Hi, just wondering if there is an effective way to automate the handling of email suppression where user accounts have addresses that have become problematic for one reason or another?
I am using Mailgun for sending mail list type messages for those that want it, yet according to Mailgun stats around 16% of these users have email addresses that are being suppressed.
That is fine in terms of preventing ongoing reputational damage to the forum email domain, but does nothing to rectify the underlying problem - there is no direct feedback to affected users letting them know there even is a problem.
Where a forum is used intermittently anyway, lack of emails from it seldom elicits follow up from users - it simply slips out of sight and out of mind.
What would help is an automated way to use, say, a standard csv file of email suppressed users once a month (Mailgun offers this & presumably other providers do as well) and to email each of these users via their nominated secondary address (if one was provided) that their primary address needs to be updated.
Affected users should ideally also be prompted to update their email address whenever logging in to the web based forum, and in the meantime should have all email sending functionality globally switched off (with an associated status warning to any user inspecting their user preferences)
MailGun already detects bounced emails at their end, suppressing those addresses in subsequent mail outs.
Is this analogous to the Discourse VERP process alluded to in that link ?
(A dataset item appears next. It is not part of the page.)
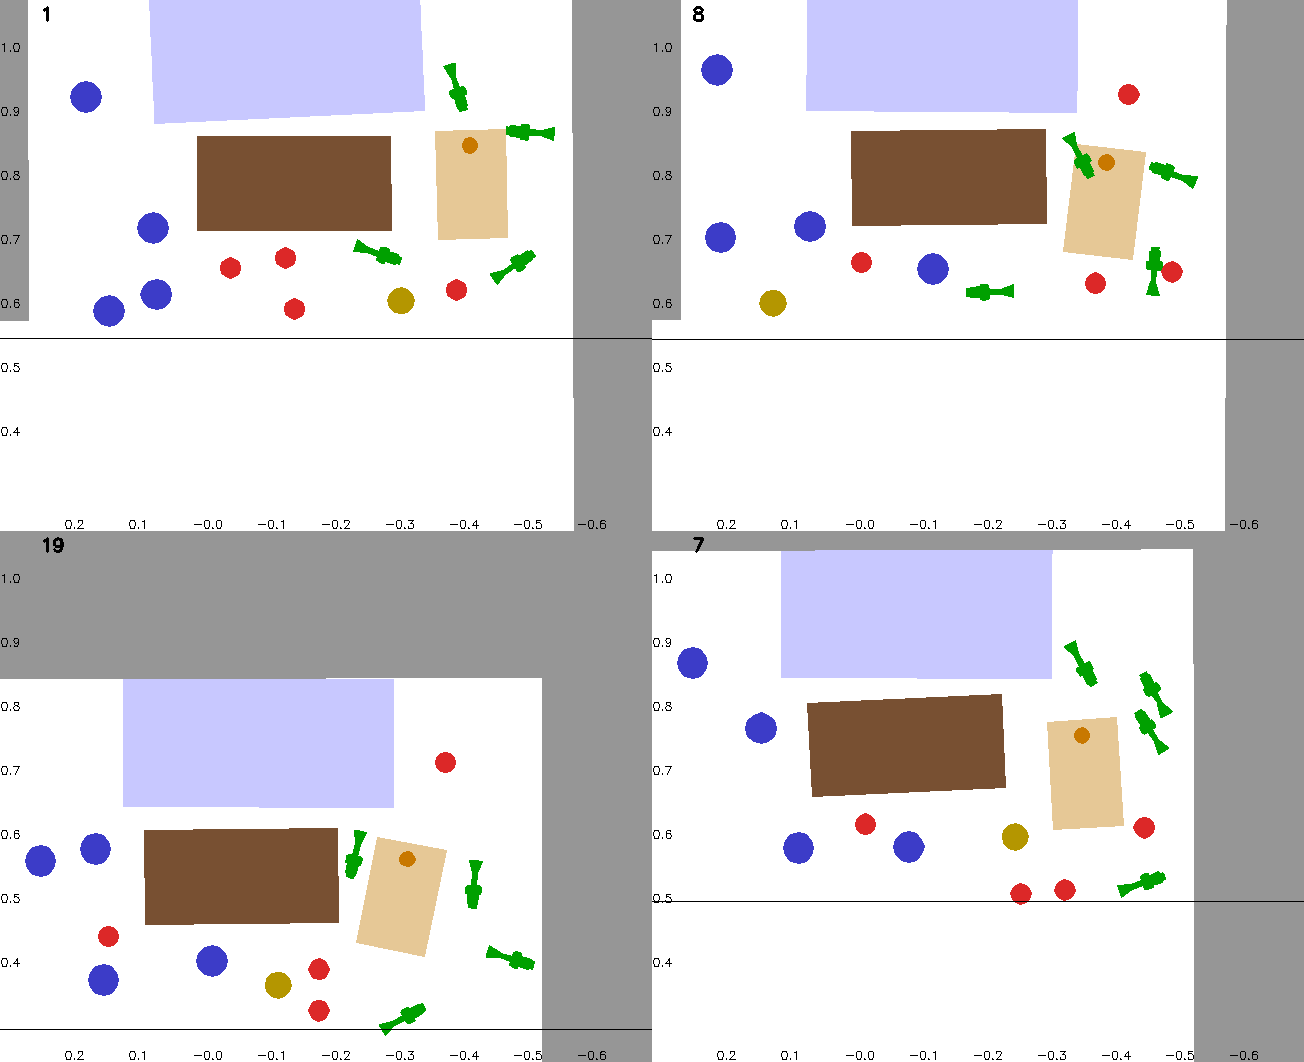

MailGun’s suppression of problematic email seems to be mandatory (they appear to want to protect their own reputation)
Would any purpose be served by trying to implement a VERP process within Discourse if there is no direct way for bounced email notifications to get past Mailgun and to reach Discourse?
I was wondering about another way to complete the bounced email feedback loop from MailGun back to Discourse; i.e. by passing on the suppressed address list that Mailgun generates, so that Discourse administrators, the users concerned and/or some sort of automated mitigation process are made aware and can attempt to resolve/restore delivery.
Am I making any sense? Do I have the wrong end of the stick?